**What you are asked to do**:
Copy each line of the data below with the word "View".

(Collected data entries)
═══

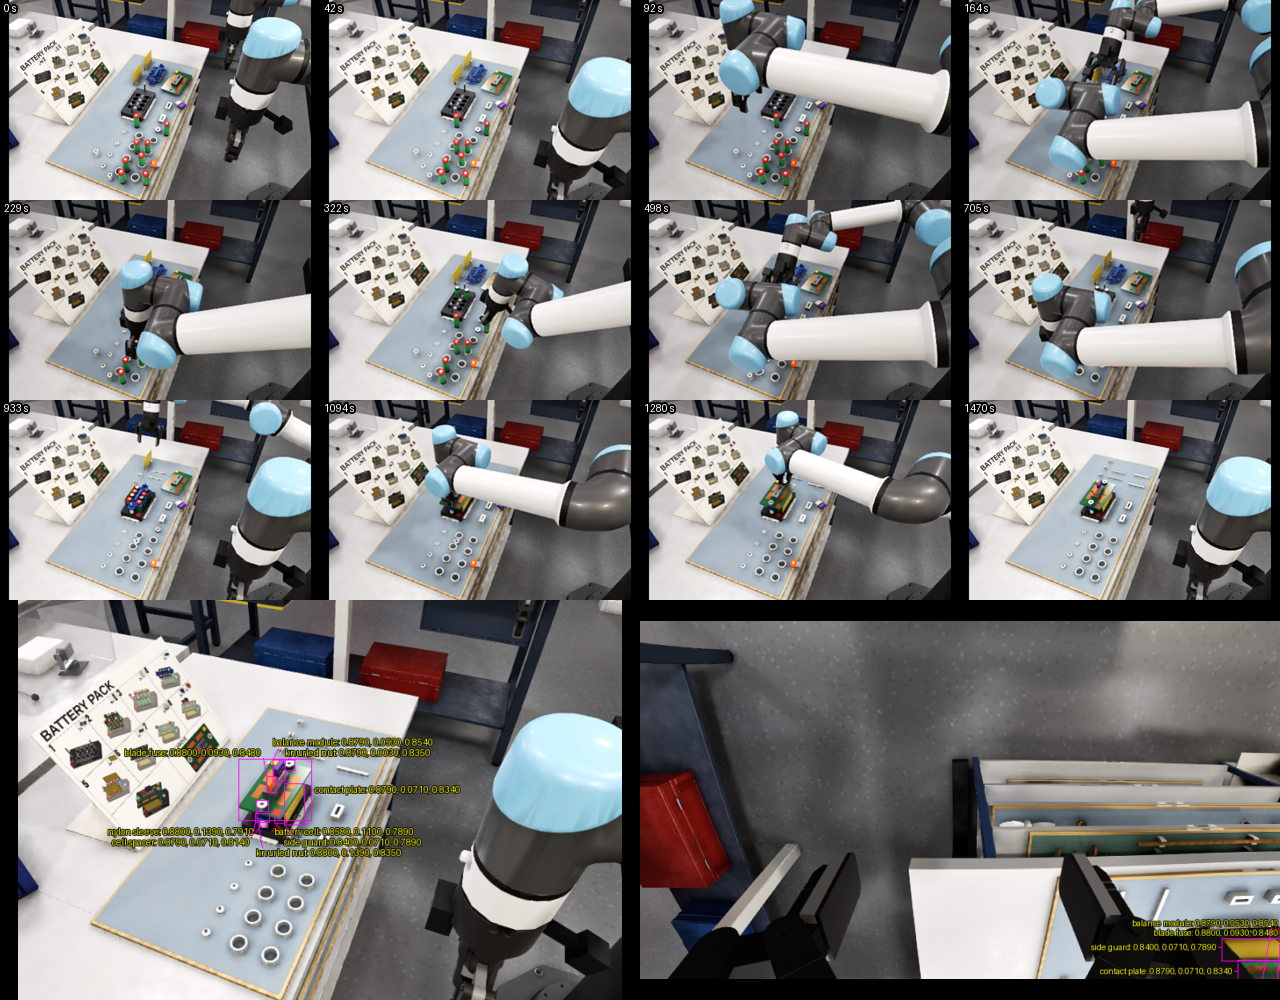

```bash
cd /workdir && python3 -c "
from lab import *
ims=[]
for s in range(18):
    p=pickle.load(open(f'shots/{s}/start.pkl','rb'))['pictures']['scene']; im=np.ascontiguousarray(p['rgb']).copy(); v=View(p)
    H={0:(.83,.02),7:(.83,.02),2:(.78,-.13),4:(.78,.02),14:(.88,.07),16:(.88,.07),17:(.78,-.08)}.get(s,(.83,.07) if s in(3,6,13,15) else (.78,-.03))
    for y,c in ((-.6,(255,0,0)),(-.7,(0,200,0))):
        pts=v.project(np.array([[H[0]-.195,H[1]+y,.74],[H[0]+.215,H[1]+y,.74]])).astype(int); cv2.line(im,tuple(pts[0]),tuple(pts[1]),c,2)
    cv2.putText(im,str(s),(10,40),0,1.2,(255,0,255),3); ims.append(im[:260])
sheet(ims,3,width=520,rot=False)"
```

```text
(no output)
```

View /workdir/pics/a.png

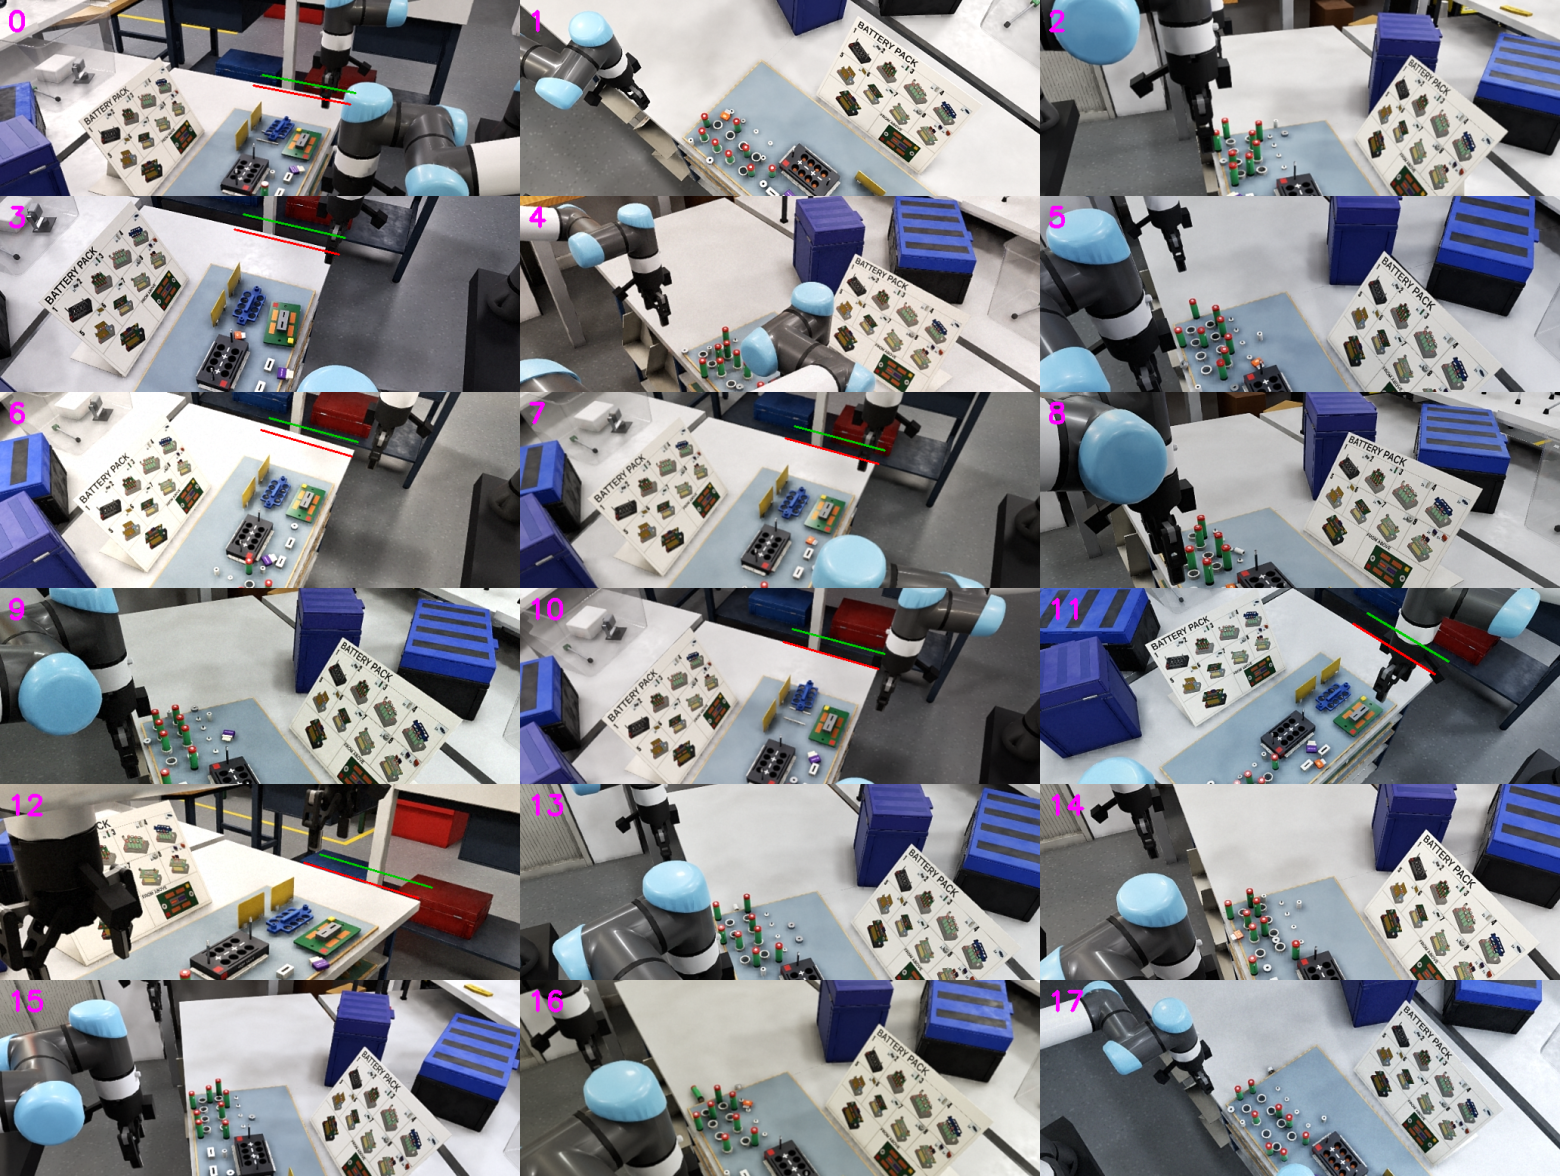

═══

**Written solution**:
    p=pickle.load(open(f'shots/{s}/start.pkl','rb'))['pictures']['scene']; im=np.ascontiguousarray(p['rgb']).copy(); v=View(p)
View /workdir/pics/a.png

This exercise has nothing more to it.